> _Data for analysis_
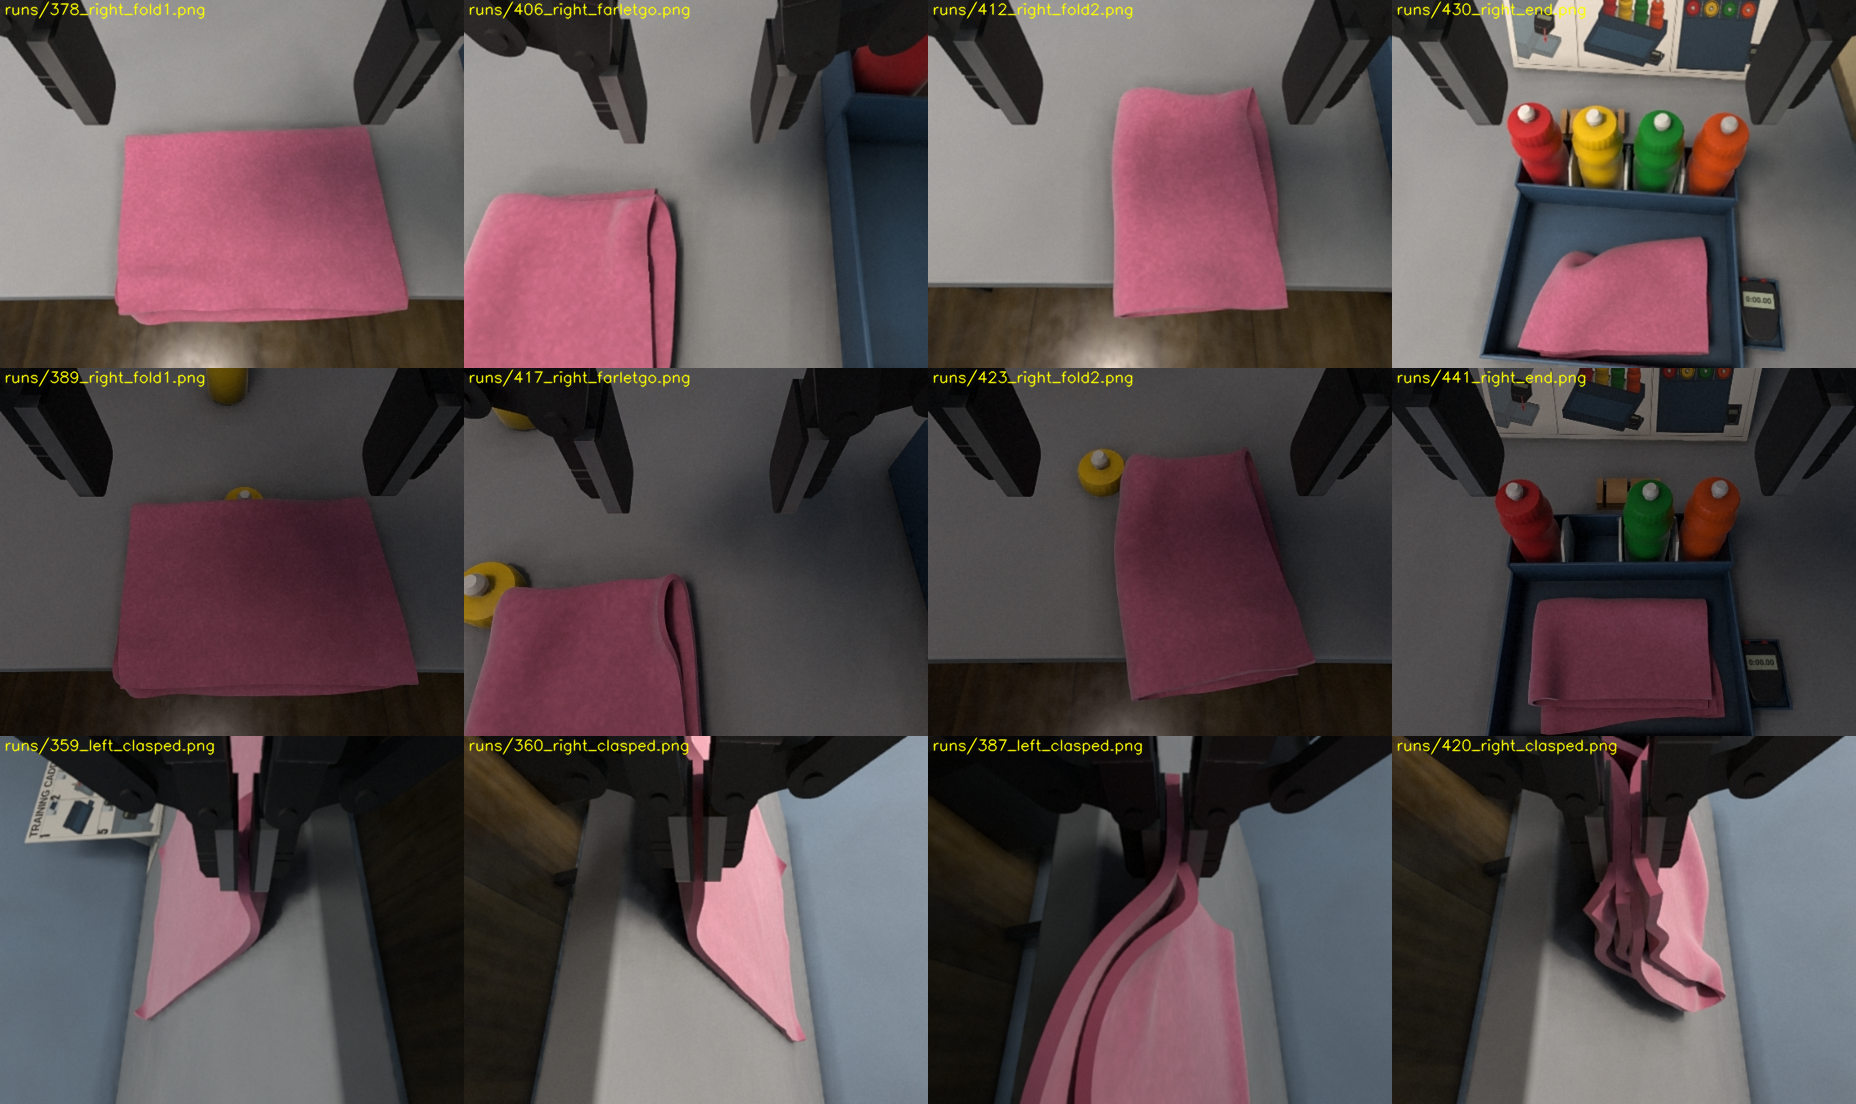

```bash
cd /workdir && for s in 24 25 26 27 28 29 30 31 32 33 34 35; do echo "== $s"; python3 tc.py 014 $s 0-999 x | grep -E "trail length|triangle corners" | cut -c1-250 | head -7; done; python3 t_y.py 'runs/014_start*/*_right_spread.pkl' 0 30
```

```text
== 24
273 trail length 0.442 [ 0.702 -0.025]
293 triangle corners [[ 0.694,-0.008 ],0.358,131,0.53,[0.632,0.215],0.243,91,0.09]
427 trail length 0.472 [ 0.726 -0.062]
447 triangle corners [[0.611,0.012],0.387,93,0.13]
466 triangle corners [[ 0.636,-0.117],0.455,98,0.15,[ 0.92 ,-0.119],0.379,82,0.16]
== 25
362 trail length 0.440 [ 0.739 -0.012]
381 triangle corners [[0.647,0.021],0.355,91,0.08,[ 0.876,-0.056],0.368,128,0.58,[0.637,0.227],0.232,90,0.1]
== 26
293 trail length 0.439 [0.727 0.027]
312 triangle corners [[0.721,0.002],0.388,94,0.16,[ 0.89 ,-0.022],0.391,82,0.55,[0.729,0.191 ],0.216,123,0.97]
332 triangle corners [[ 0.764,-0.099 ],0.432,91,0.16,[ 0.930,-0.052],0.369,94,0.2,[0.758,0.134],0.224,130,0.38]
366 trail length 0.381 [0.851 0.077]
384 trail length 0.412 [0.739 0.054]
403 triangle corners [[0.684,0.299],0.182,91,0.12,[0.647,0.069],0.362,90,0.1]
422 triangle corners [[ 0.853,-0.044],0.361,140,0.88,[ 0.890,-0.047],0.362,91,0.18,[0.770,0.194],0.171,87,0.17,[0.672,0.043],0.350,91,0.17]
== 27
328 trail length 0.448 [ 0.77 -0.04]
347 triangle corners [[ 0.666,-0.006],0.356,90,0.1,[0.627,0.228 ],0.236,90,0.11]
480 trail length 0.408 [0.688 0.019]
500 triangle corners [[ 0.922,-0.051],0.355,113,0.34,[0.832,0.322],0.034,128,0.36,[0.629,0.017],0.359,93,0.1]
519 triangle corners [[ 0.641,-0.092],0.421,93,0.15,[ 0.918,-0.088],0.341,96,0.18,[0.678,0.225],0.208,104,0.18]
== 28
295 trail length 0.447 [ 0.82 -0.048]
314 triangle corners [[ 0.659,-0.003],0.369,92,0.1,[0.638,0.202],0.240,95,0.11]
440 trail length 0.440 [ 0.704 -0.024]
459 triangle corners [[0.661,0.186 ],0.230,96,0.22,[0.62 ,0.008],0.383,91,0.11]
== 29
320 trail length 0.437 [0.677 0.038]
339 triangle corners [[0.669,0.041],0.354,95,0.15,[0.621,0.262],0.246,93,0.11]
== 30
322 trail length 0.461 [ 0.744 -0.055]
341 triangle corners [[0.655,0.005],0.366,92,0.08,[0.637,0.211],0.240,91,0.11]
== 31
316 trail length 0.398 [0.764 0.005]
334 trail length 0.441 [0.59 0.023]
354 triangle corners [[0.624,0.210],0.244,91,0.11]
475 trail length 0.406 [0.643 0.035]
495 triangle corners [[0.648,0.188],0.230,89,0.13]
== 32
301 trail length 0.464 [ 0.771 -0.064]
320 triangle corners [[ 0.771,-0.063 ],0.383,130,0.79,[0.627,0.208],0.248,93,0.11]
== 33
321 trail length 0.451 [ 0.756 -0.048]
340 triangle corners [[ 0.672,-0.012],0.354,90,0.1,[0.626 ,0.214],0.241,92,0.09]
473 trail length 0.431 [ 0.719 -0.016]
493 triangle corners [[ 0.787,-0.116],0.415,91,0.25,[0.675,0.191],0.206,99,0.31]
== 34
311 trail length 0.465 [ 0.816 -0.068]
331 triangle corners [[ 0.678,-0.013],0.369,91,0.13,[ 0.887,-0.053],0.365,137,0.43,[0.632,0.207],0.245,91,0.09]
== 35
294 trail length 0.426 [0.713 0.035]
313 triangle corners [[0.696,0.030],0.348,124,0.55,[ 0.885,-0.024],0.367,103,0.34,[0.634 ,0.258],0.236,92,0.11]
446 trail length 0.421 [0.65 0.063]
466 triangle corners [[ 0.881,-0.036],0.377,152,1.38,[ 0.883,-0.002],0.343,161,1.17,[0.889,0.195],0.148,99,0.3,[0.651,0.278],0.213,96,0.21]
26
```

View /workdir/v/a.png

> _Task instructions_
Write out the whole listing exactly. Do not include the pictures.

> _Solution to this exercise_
```bash
cd /workdir && for s in 24 25 26 27 28 29 30 31 32 33 34 35; do echo "== $s"; python3 tc.py 014 $s 0-999 x | grep -E "trail length|triangle corners" | cut -c1-250 | head -7; done; python3 t_y.py 'runs/014_start*/*_right_spread.pkl' 0 30
```

```text
== 24
273 trail length 0.442 [ 0.702 -0.025]
293 triangle corners [[ 0.694,-0.008 ],0.358,131,0.53,[0.632,0.215],0.243,91,0.09]
427 trail length 0.472 [ 0.726 -0.062]
447 triangle corners [[0.611,0.012],0.387,93,0.13]
466 triangle corners [[ 0.636,-0.117],0.455,98,0.15,[ 0.92 ,-0.119],0.379,82,0.16]
== 25
362 trail length 0.440 [ 0.739 -0.012]
381 triangle corners [[0.647,0.021],0.355,91,0.08,[ 0.876,-0.056],0.368,128,0.58,[0.637,0.227],0.232,90,0.1]
== 26
293 trail length 0.439 [0.727 0.027]
312 triangle corners [[0.721,0.002],0.388,94,0.16,[ 0.89 ,-0.022],0.391,82,0.55,[0.729,0.191 ],0.216,123,0.97]
332 triangle corners [[ 0.764,-0.099 ],0.432,91,0.16,[ 0.930,-0.052],0.369,94,0.2,[0.758,0.134],0.224,130,0.38]
366 trail length 0.381 [0.851 0.077]
384 trail length 0.412 [0.739 0.054]
403 triangle corners [[0.684,0.299],0.182,91,0.12,[0.647,0.069],0.362,90,0.1]
422 triangle corners [[ 0.853,-0.044],0.361,140,0.88,[ 0.890,-0.047],0.362,91,0.18,[0.770,0.194],0.171,87,0.17,[0.672,0.043],0.350,91,0.17]
== 27
328 trail length 0.448 [ 0.77 -0.04]
347 triangle corners [[ 0.666,-0.006],0.356,90,0.1,[0.627,0.228 ],0.236,90,0.11]
480 trail length 0.408 [0.688 0.019]
500 triangle corners [[ 0.922,-0.051],0.355,113,0.34,[0.832,0.322],0.034,128,0.36,[0.629,0.017],0.359,93,0.1]
519 triangle corners [[ 0.641,-0.092],0.421,93,0.15,[ 0.918,-0.088],0.341,96,0.18,[0.678,0.225],0.208,104,0.18]
== 28
295 trail length 0.447 [ 0.82 -0.048]
314 triangle corners [[ 0.659,-0.003],0.369,92,0.1,[0.638,0.202],0.240,95,0.11]
440 trail length 0.440 [ 0.704 -0.024]
459 triangle corners [[0.661,0.186 ],0.230,96,0.22,[0.62 ,0.008],0.383,91,0.11]
== 29
320 trail length 0.437 [0.677 0.038]
339 triangle corners [[0.669,0.041],0.354,95,0.15,[0.621,0.262],0.246,93,0.11]
== 30
322 trail length 0.461 [ 0.744 -0.055]
341 triangle corners [[0.655,0.005],0.366,92,0.08,[0.637,0.211],0.240,91,0.11]
== 31
316 trail length 0.398 [0.764 0.005]
334 trail length 0.441 [0.59 0.023]
354 triangle corners [[0.624,0.210],0.244,91,0.11]
475 trail length 0.406 [0.643 0.035]
495 triangle corners [[0.648,0.188],0.230,89,0.13]
== 32
301 trail length 0.464 [ 0.771 -0.064]
320 triangle corners [[ 0.771,-0.063 ],0.383,130,0.79,[0.627,0.208],0.248,93,0.11]
== 33
321 trail length 0.451 [ 0.756 -0.048]
340 triangle corners [[ 0.672,-0.012],0.354,90,0.1,[0.626 ,0.214],0.241,92,0.09]
473 trail length 0.431 [ 0.719 -0.016]
493 triangle corners [[ 0.787,-0.116],0.415,91,0.25,[0.675,0.191],0.206,99,0.31]
== 34
311 trail length 0.465 [ 0.816 -0.068]
331 triangle corners [[ 0.678,-0.013],0.369,91,0.13,[ 0.887,-0.053],0.365,137,0.43,[0.632,0.207],0.245,91,0.09]
== 35
294 trail length 0.426 [0.713 0.035]
313 triangle corners [[0.696,0.030],0.348,124,0.55,[ 0.885,-0.024],0.367,103,0.34,[0.634 ,0.258],0.236,92,0.11]
446 trail length 0.421 [0.65 0.063]
466 triangle corners [[ 0.881,-0.036],0.377,152,1.38,[ 0.883,-0.002],0.343,161,1.17,[0.889,0.195],0.148,99,0.3,[0.651,0.278],0.213,96,0.21]
26
```

View /workdir/v/a.png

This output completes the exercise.